Ognuna di queste dinamiche di cambiamento e di trasformazione provoca domande specifiche e “irritazioni” (Maturana,Varela 1980) non sempre “processate” positivamente dall’interno del sistema formativo e delle sue diverse articolazioni, e quindi disagi reali negli attori educativi, a cui solo le metodologie e le pratiche della qualità sembrano fornire risposte efficaci.

È evidente, infatti, che se si affidano al sistema formativo finalità di sviluppo continuo della persona umana nelle diverse età e nei diversi contesti, obiettivi di apprendimento sul piano delle conoscenze e delle competenze, compiti di integrazione sociale e lavorativa dei giovani, esigenze di sviluppo economico  e sociale sia collettivo che individuale, allora occorre contemperare l’approccio pedagogico-didattico con l’approccio socio-economico, distinguendo però la “qualità dell’educazione”, dalla “qualità dell’istruzione” e dalla “qualità della formazione”, con le loro diverse caratteristiche strutturali e funzionali.

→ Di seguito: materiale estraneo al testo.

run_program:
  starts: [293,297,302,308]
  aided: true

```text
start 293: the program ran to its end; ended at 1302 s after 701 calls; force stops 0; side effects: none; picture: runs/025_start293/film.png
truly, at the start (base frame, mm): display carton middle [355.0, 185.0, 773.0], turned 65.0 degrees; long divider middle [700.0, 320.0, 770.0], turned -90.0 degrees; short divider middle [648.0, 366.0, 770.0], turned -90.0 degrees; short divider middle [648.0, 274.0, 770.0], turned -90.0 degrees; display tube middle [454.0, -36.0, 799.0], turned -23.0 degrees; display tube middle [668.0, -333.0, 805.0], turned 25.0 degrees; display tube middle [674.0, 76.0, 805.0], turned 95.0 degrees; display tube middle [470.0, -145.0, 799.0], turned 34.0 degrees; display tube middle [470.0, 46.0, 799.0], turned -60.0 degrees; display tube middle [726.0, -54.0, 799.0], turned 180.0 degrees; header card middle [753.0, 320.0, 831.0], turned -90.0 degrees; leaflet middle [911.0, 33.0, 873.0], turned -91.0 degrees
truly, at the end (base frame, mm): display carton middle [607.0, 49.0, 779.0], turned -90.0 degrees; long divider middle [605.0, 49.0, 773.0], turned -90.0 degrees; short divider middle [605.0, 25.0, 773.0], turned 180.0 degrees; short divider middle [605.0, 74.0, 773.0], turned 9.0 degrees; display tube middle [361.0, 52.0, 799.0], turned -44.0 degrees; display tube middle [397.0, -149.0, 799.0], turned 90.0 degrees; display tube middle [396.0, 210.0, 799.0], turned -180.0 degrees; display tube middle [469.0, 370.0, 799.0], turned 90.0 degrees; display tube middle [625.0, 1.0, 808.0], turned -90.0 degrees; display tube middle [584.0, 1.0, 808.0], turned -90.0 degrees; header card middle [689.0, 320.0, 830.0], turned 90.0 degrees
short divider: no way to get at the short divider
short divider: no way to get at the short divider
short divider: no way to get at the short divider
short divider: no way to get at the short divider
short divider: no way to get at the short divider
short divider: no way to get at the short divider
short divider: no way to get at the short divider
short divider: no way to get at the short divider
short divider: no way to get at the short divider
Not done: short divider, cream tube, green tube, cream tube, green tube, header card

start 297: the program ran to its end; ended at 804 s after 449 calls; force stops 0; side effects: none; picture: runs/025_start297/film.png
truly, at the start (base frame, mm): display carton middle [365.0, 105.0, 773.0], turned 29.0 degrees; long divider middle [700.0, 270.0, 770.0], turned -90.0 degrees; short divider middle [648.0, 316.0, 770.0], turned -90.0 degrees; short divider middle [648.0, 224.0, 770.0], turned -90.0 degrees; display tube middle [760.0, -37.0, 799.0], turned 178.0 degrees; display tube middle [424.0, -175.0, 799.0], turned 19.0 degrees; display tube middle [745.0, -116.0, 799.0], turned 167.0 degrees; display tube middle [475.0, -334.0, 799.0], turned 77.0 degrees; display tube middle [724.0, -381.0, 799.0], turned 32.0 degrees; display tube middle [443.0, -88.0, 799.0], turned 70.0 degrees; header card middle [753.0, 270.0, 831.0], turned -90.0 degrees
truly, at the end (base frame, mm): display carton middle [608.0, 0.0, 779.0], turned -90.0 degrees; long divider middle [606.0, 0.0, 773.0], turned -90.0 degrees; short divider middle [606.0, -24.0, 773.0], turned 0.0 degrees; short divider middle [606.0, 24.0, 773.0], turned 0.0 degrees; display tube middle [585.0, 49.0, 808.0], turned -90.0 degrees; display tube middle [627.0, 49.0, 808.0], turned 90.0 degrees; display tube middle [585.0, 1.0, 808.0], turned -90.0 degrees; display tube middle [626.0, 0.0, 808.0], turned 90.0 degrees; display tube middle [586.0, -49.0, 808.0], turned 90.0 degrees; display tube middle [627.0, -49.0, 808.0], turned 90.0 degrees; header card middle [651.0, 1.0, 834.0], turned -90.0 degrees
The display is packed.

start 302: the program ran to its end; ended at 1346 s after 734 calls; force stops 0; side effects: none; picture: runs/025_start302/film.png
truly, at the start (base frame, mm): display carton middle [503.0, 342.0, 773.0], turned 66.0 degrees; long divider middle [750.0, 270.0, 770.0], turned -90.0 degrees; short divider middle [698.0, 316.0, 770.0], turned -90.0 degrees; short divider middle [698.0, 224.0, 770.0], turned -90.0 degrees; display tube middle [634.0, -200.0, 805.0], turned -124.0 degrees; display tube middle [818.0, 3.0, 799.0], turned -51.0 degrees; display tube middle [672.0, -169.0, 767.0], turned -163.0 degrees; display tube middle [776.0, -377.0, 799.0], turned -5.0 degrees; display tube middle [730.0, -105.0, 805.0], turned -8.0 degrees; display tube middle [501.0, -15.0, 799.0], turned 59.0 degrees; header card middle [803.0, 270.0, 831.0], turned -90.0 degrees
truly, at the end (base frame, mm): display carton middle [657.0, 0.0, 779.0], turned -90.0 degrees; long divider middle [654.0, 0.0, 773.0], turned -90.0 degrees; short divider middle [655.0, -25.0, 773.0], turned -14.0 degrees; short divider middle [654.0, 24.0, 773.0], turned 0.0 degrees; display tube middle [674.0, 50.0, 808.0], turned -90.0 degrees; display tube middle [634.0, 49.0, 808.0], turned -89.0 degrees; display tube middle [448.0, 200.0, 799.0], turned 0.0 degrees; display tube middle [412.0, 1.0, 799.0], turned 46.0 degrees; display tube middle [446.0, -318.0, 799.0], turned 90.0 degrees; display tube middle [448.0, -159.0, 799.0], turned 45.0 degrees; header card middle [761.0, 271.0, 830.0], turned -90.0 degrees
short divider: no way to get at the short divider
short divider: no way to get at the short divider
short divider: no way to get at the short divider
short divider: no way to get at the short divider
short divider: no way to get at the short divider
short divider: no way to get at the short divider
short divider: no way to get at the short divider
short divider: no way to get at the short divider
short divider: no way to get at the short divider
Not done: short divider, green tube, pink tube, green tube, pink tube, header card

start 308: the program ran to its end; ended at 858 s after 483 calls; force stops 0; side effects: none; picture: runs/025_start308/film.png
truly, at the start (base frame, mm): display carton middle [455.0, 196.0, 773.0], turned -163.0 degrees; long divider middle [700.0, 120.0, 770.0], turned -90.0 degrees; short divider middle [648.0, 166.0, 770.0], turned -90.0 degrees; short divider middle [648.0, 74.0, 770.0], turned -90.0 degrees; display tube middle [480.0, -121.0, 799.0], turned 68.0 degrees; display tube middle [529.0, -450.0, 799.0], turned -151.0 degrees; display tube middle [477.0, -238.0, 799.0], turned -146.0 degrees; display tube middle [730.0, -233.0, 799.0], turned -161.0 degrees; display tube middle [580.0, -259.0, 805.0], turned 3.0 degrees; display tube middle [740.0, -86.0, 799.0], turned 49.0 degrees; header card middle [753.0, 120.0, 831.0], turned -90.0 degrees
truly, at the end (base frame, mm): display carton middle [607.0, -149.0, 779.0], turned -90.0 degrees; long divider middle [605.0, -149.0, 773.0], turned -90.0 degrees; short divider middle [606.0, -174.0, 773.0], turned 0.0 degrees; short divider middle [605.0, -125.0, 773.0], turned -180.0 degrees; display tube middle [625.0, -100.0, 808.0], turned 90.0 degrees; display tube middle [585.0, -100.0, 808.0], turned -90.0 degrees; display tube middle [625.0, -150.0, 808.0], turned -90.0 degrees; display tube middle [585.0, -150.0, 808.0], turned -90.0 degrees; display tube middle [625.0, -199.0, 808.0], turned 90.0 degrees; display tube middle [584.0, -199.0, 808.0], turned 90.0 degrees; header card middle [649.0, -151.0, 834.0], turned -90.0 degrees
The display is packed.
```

Non potendo aprire in questo breve contributo una indagine lessicografica sui nodi semantici implicati nell’educare, nell’istruire e nel formare – rimando fra gli altri a Fabre (2000) e al testo miscellaneo da me curato Educazione versus Formazione (2004) – assumiamo come approccio pedagogico sistemico l’integrazione di un triplice progressivo movimento orientato a:

  • sviluppare fisicamente, intellettualmente e moralmente l’intera personalità di ogni individuo (educazione);
  • trasmettere-costruire conoscenze e saperi, contenuti e metodi, favorendo apprendimenti nei contesti formali e non formali (istruzione);
  • integrare i saperi nelle pratiche lavorativo-professionali e nei contesti informali della vita, conciliando sviluppo personale e adattamento sociale (formazione)

 

 


 

BIBLIOGRAFIA

Corsi, Sistemi che apprendono, Pensa Multimedia, Lecce 1997.
Demetrio, D. Fabbri, S. Gherardi, Apprendere nelle organizzazioni, NIS, Roma 1984.
M. Fabre, Epistemologia della formazione, Clueb, Bologna 2000.
L. Galliani (a cura di), Educazione versus Formazione, Edizioni Scientifiche Italiane, Napoli 2004.
G. Lanzara, F. Pardi, L’interpretazione della complessità, Guida Editori, Napoli 1980, p. 81.
N. Luhmann, Potere e complessità-sociale, Etas Kompass, Milano 1979.
H.R. Maturana, F. Varela, Autopoiesi e cognizione (1980), Marsilio, Venezia 1985.
P. Romei, La scuola come organizzazione, F. Angeli, Milano 1993.
P. Romei, Autonomia e progettualità. La scuola come laboratorio di gestione della complessità sociale, La Nuova Italia, Firenze 1995.
K. Weick, Le organizzazioni scolastiche come sistemi a legame debole, in S. Zan, Logiche di azione organizzativa, Il Mulino, Bologna 1988.